5.24.2016

On Scientific Replication

Within the course of a few days, a series of articles appeared on the Web that addressed the issue of replicating scientific findings. Most of the articles dealt with psychological investigations, but not exclusively. For example, the journal Science withdrew a political science study because of concerns about faked data.

And in a short note in The Lancet (4/23/15) Richard Horton claims that much of science is untrue. He puts it this way:

“The case against science is straightforward: much of the scientific literature, perhaps half, may simply be untrue. Afflicted with studies with small sample sizes, tiny effects, invalid exploratory analysis, and flagrant conflicts of interest, together with an obsession for pursuing fashionable trends of dubious importance, science has taken a turn toward darkness.

Later Horton levels a broadside against tests of statistical significance. “Our love of “significance” pollutes the literature with many a statistical fairly tale.”

Questionable research findings that are eventually retracted are more prevalent than you might imagine. Bourree Lam reports (Atlantic September 2015) a study by Ivan Oransky and Adam Marcus of 2,047 retractions in the Proceedings of the National Academy of Sciences. They found that only 21.3 percent stemmed from error, while 67.4 percent resulted from “misconduct” that included fabrication, faked data and interpretive bias.

Benedict Carey reports in the Times (8/27/15) a major study by Brian Nosek and his team of researchers at the Center for Open Science. Carey writes:

… a painstaking years-long effort to reproduce 100 studies published in three leading psychology journals has found that more than half of the findings did not hold up when retested.

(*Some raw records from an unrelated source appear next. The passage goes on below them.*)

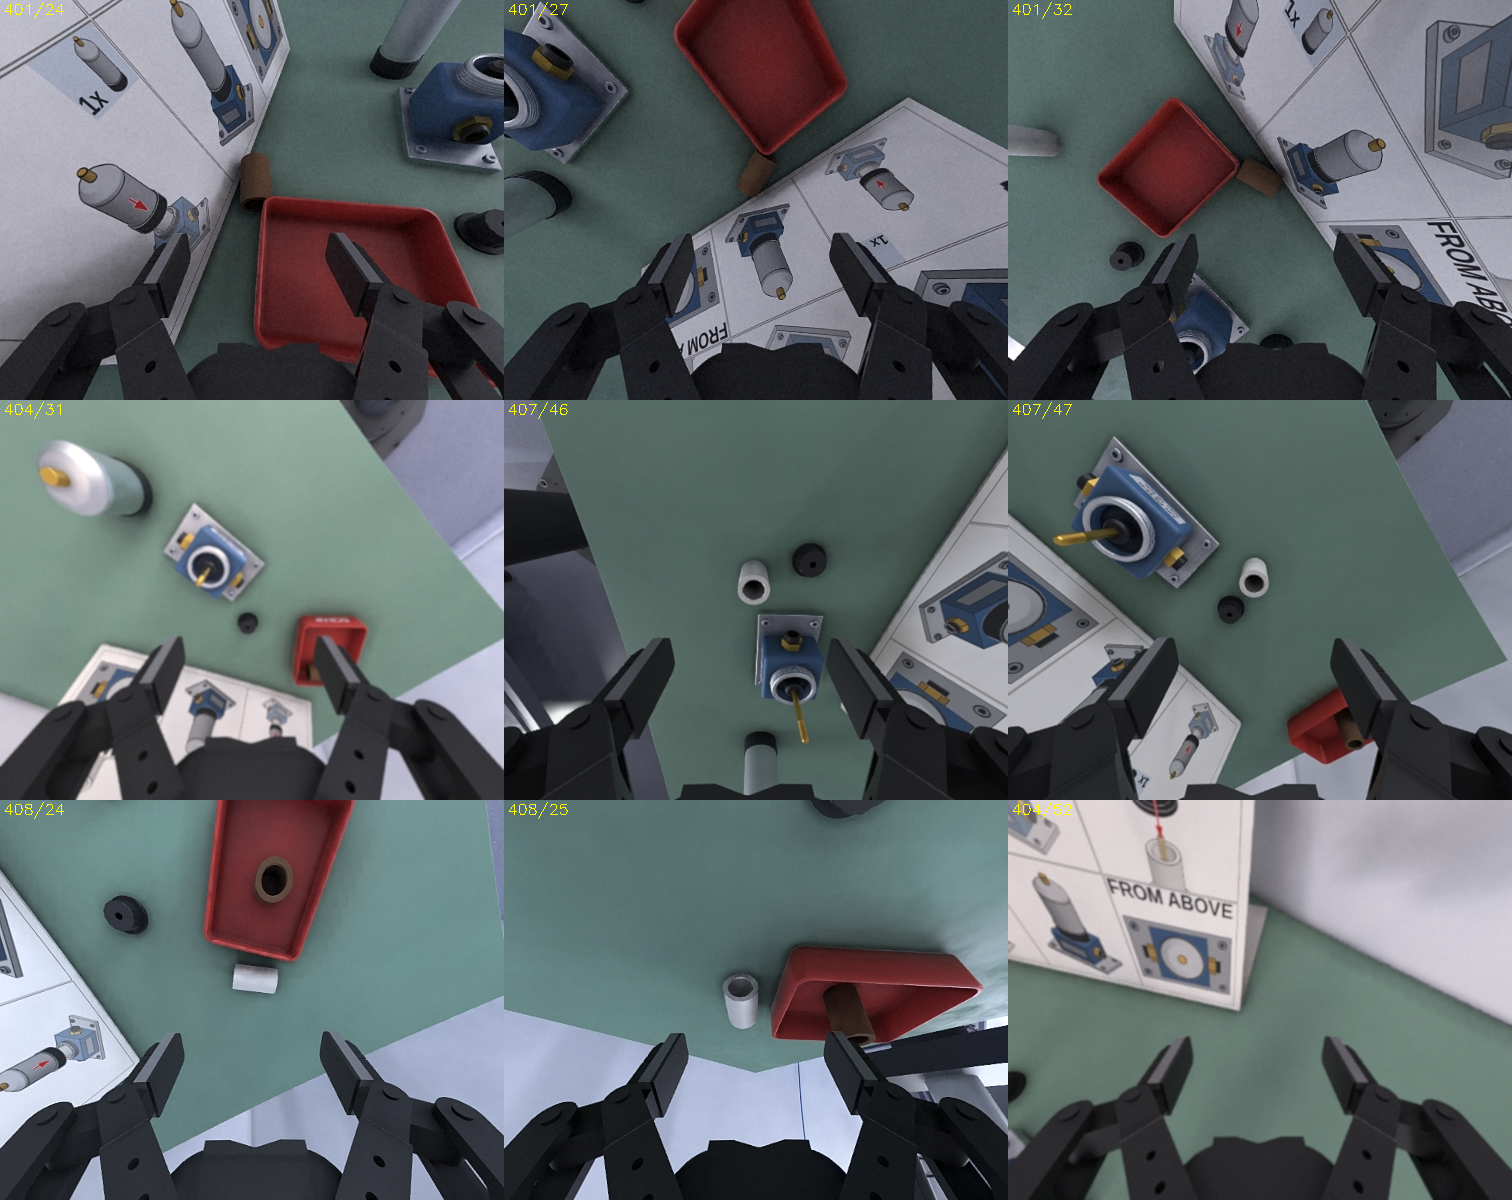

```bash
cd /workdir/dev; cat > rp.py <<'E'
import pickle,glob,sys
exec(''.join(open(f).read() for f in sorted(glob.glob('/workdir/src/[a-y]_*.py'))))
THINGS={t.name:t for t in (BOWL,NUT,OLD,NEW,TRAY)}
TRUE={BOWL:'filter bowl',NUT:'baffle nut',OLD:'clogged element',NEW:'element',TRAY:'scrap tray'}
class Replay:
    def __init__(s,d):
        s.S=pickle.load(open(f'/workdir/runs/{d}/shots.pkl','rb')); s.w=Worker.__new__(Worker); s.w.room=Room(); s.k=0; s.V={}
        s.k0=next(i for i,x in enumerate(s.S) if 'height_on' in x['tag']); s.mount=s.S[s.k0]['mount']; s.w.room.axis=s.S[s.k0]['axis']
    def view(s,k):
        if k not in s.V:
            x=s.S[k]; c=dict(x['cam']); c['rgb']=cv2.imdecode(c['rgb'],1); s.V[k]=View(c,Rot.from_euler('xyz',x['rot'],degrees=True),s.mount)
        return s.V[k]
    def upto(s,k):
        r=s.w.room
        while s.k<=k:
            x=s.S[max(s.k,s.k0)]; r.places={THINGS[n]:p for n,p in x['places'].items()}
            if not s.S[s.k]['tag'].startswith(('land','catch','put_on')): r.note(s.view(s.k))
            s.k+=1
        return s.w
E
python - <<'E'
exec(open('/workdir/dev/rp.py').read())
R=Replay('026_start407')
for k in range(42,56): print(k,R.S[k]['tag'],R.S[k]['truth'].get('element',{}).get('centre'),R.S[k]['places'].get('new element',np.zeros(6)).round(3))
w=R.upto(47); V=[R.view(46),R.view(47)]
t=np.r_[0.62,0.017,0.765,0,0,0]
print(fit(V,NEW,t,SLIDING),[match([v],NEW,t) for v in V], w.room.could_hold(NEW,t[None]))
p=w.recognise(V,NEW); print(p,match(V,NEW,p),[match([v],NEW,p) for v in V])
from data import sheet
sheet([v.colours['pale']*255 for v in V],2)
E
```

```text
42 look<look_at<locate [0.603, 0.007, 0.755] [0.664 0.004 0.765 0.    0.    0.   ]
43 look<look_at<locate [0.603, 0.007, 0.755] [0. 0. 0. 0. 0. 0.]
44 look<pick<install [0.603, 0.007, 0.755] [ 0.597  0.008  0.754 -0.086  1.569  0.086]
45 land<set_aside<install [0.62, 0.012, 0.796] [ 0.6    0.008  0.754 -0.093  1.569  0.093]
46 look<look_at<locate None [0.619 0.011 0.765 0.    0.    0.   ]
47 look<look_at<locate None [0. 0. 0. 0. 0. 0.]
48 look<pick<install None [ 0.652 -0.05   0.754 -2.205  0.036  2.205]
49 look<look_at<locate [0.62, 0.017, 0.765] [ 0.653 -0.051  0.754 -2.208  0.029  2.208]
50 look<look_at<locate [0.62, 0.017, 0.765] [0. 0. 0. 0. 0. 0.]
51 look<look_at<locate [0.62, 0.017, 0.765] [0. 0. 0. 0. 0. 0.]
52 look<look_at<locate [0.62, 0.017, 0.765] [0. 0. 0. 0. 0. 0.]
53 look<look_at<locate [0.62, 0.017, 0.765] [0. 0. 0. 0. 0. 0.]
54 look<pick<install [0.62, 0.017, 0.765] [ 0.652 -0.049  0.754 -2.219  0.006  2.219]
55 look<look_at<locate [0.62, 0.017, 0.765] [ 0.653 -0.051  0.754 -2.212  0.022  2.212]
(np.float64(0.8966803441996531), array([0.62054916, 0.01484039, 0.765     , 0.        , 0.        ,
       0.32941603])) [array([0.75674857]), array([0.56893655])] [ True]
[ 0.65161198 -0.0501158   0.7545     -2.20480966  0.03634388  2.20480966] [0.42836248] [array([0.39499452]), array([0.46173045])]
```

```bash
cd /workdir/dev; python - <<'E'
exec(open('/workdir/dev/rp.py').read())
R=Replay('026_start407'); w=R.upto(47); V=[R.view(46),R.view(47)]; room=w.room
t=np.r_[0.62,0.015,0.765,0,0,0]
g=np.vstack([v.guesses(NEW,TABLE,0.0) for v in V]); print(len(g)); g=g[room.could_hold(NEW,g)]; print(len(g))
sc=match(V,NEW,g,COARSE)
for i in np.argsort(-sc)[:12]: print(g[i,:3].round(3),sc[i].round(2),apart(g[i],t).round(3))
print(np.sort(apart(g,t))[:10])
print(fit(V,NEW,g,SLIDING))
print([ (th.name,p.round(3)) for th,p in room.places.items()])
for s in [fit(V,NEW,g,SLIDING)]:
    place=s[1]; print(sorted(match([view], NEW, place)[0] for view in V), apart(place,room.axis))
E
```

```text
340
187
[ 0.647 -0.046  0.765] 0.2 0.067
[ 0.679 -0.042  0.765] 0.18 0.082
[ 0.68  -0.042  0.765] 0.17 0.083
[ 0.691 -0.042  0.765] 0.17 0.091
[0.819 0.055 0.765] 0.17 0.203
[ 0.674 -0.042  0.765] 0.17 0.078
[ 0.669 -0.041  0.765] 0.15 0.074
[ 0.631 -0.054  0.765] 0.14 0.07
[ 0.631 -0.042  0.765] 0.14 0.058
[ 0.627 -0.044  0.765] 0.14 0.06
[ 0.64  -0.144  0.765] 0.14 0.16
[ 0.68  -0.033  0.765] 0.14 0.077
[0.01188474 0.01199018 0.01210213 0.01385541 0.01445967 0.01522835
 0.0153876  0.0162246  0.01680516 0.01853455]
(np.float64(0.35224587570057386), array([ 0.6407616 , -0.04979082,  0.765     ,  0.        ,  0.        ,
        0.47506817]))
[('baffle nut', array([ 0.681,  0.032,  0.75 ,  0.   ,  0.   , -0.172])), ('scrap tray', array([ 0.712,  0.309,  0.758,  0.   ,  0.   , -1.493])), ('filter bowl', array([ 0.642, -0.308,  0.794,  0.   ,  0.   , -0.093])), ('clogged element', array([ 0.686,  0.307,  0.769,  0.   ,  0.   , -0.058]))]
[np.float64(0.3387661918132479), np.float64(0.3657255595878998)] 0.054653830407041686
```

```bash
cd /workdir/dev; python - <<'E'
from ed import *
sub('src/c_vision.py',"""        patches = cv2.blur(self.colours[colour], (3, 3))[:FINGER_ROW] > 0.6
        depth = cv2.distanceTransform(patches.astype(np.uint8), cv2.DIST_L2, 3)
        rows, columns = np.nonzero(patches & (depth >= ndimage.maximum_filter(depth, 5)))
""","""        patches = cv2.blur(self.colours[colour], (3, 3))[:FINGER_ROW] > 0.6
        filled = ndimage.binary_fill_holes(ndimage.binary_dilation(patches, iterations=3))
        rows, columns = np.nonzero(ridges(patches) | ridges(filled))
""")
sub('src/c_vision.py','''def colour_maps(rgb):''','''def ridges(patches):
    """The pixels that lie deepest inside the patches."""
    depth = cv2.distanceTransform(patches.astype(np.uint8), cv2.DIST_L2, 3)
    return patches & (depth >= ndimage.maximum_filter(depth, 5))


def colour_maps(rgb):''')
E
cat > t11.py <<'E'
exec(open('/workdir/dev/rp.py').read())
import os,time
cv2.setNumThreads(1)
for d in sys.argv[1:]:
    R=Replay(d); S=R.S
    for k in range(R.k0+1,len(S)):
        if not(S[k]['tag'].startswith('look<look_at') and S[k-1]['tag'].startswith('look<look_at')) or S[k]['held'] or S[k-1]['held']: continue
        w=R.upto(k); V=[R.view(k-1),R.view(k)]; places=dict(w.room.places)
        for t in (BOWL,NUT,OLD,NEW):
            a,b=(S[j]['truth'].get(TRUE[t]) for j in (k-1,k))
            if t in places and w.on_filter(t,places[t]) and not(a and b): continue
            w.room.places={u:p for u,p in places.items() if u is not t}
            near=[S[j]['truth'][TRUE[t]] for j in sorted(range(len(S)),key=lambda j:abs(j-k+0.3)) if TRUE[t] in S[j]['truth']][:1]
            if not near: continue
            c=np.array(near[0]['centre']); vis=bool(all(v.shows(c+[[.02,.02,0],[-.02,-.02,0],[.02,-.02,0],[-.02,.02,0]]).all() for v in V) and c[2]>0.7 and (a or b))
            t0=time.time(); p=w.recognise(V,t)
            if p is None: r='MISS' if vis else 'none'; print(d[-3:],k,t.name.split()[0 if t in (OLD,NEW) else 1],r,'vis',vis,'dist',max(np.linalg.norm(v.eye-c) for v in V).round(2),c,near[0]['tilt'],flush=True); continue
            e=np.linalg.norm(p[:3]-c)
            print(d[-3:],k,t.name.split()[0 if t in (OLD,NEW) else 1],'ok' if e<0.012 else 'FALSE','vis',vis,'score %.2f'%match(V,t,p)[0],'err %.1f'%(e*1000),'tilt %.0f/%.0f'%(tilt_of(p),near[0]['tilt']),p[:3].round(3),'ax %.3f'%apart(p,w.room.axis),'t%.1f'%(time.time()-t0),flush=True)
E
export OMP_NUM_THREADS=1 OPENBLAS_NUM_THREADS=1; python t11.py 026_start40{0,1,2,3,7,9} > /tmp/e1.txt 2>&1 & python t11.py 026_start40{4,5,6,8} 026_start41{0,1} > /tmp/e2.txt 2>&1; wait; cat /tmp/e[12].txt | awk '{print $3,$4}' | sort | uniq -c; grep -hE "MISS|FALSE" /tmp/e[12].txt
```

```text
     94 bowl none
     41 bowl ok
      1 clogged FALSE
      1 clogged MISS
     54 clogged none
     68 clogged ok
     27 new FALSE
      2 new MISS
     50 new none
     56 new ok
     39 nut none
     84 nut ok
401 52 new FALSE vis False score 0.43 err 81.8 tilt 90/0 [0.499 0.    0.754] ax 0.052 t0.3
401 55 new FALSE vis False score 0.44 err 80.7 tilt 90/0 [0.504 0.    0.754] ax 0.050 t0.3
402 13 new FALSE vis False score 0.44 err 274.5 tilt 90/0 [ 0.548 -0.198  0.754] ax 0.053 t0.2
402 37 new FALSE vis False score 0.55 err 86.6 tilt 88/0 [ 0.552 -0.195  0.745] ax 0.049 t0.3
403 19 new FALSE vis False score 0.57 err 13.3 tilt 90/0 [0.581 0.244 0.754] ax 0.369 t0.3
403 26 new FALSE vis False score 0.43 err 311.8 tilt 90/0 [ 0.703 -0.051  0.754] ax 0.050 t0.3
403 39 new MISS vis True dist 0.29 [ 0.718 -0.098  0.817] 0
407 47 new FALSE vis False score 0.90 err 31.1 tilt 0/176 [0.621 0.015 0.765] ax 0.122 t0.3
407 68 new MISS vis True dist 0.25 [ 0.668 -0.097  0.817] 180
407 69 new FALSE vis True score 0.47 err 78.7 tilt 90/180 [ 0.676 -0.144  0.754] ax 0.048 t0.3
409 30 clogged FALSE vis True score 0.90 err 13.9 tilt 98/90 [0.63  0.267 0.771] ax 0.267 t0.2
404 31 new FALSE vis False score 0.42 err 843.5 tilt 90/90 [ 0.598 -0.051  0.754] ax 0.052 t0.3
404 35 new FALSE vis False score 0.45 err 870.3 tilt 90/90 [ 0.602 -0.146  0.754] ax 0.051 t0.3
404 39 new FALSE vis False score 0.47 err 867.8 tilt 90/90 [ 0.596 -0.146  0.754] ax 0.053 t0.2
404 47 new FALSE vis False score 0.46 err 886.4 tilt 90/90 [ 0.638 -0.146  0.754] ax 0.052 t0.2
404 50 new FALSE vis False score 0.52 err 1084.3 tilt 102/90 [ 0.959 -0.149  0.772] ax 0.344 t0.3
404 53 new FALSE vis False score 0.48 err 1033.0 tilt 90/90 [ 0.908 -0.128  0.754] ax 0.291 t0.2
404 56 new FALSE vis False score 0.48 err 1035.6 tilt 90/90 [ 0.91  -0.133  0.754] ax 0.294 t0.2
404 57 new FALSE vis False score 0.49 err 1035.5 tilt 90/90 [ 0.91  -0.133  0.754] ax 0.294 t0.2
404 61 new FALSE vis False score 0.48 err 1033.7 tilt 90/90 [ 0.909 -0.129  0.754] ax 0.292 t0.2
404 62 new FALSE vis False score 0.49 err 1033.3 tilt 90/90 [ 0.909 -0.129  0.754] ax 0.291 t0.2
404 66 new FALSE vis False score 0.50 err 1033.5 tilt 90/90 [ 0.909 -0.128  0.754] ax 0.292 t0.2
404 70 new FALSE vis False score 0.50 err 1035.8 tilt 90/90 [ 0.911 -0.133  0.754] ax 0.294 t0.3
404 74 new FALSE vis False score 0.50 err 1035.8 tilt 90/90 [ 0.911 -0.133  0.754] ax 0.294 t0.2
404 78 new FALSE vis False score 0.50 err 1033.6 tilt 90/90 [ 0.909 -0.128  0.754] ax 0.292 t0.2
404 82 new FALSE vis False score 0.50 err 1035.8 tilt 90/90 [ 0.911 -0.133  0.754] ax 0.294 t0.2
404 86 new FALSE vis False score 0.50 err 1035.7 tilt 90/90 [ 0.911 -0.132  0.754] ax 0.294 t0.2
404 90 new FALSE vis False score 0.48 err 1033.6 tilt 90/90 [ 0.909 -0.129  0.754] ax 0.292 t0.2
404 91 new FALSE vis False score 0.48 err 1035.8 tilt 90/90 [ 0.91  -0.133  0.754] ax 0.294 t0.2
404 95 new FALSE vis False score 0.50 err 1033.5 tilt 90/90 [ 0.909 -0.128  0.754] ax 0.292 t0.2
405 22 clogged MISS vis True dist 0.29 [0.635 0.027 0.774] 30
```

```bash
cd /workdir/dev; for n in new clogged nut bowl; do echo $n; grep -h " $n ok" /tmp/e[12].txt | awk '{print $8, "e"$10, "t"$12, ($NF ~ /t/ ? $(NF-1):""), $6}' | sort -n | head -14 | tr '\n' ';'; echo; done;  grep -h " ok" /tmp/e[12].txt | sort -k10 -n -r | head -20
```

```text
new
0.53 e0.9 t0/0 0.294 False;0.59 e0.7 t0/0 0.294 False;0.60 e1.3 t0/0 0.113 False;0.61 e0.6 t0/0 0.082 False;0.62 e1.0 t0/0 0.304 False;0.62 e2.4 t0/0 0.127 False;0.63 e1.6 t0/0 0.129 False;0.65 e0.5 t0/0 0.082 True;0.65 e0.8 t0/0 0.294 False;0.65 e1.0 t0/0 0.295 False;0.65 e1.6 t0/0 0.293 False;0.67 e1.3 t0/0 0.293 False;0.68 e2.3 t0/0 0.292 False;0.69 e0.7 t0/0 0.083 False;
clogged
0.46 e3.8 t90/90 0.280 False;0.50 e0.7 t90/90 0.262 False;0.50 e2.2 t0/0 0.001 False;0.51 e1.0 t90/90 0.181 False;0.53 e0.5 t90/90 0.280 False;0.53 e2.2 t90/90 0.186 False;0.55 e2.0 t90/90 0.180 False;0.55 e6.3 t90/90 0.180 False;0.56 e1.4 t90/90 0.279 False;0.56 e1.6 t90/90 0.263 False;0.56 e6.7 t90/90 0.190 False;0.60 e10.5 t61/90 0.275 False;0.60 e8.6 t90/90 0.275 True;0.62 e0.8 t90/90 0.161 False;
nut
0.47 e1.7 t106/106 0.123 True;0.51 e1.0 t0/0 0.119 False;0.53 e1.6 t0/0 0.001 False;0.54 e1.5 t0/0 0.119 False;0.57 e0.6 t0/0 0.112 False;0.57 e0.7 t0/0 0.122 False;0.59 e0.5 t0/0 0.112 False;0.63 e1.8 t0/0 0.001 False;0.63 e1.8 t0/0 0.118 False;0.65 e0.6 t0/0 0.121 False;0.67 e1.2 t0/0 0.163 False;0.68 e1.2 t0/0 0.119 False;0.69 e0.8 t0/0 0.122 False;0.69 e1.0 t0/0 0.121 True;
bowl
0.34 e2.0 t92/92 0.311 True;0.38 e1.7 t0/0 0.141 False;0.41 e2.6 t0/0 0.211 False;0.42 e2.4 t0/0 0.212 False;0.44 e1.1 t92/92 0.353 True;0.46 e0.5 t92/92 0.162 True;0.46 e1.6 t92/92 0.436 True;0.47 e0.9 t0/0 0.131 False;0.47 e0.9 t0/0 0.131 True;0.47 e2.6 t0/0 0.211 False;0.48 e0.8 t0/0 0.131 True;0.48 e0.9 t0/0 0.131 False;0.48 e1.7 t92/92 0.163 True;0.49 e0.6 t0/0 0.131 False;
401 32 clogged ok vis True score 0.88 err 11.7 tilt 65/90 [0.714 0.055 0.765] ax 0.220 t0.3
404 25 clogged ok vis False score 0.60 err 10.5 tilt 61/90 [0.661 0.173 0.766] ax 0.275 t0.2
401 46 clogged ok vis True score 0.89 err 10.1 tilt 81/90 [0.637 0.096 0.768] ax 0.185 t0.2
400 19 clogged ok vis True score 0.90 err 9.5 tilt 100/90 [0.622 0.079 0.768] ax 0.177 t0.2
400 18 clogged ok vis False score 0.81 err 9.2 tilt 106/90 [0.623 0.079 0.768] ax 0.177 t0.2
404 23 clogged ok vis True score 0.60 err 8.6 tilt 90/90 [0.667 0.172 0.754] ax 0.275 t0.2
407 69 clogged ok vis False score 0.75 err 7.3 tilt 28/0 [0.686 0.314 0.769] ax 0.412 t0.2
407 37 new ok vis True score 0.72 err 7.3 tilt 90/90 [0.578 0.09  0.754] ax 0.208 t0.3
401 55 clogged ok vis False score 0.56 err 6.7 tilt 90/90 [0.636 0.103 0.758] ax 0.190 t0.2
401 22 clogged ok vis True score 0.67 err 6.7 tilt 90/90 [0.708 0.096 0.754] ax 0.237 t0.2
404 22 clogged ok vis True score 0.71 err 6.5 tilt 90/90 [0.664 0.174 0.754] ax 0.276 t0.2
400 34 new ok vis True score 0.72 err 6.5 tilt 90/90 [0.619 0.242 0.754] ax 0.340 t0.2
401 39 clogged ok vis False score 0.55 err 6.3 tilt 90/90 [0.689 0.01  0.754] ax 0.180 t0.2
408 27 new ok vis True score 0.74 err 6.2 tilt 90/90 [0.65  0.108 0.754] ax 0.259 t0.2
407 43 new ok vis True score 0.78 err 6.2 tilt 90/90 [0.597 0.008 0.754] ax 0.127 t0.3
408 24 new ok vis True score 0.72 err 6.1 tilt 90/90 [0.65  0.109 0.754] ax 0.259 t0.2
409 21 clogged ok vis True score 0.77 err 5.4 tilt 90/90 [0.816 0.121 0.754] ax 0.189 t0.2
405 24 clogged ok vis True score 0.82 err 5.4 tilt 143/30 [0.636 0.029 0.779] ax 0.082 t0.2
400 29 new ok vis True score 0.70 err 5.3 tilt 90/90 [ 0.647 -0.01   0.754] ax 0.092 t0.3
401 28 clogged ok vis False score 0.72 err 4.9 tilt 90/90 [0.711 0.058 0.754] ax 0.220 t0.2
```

The importance of replicating scientific research cannot be over emphasized. To confirm a finding strengthens our confidence in it. Yet journals are reluctant to publish replication studies, thus investigators have little if any desire to conduct them. As a result, the problem is simply ignored, until someone like Nosek realizes its importance.

He commented about his findings, “We see this is a call to action, both to the research community to do more replication, and to funders and journals to address the dysfunctional incentives.”

The same seems to be true for medical and biological research. In Don’t Swallow Your Gum, a book about medical myths, Aaron Carroll and Rachel Vreeman note that much of what a doctor diagnoses and prescribes for a particular ailment has not been proven. And by that they mean on the basis of a randomized, controlled experiment, ideally one that has been replicated. But these studies require a great of time and money and so are rarely conducted.

Several other factors are at work. Proper control conditions may have been omitted from the original experiments, the samples may not have been randomly selected or consist of a highly uniform, unrepresentative group of individuals, usually college sophomores.

Or the results may have occurred because of experimenter biases that led to evidence supporting their hypothesis. Few experimenters really design studies to disprove, rather than confirm their hypothesis. This is a point Karl Popper emphasized many years ago.

Then there is the publication biases characteristic of most scientific journals. Researchers who do not report positive outcomes cannot get their findings published. According to one study, ninety-seven percent of psychology studies proved their hypothesis. We know this can’t be the case.

As one investigator (Richard Palmer, a biologist) noted, “Once I realized that selective reporting is everywhere in science, I got quite depressed.”

These were some of the reasons I stopped doing research in psychology and instead, turned to literature where the emphasis is on the particularities of human experience, rather than its generalities.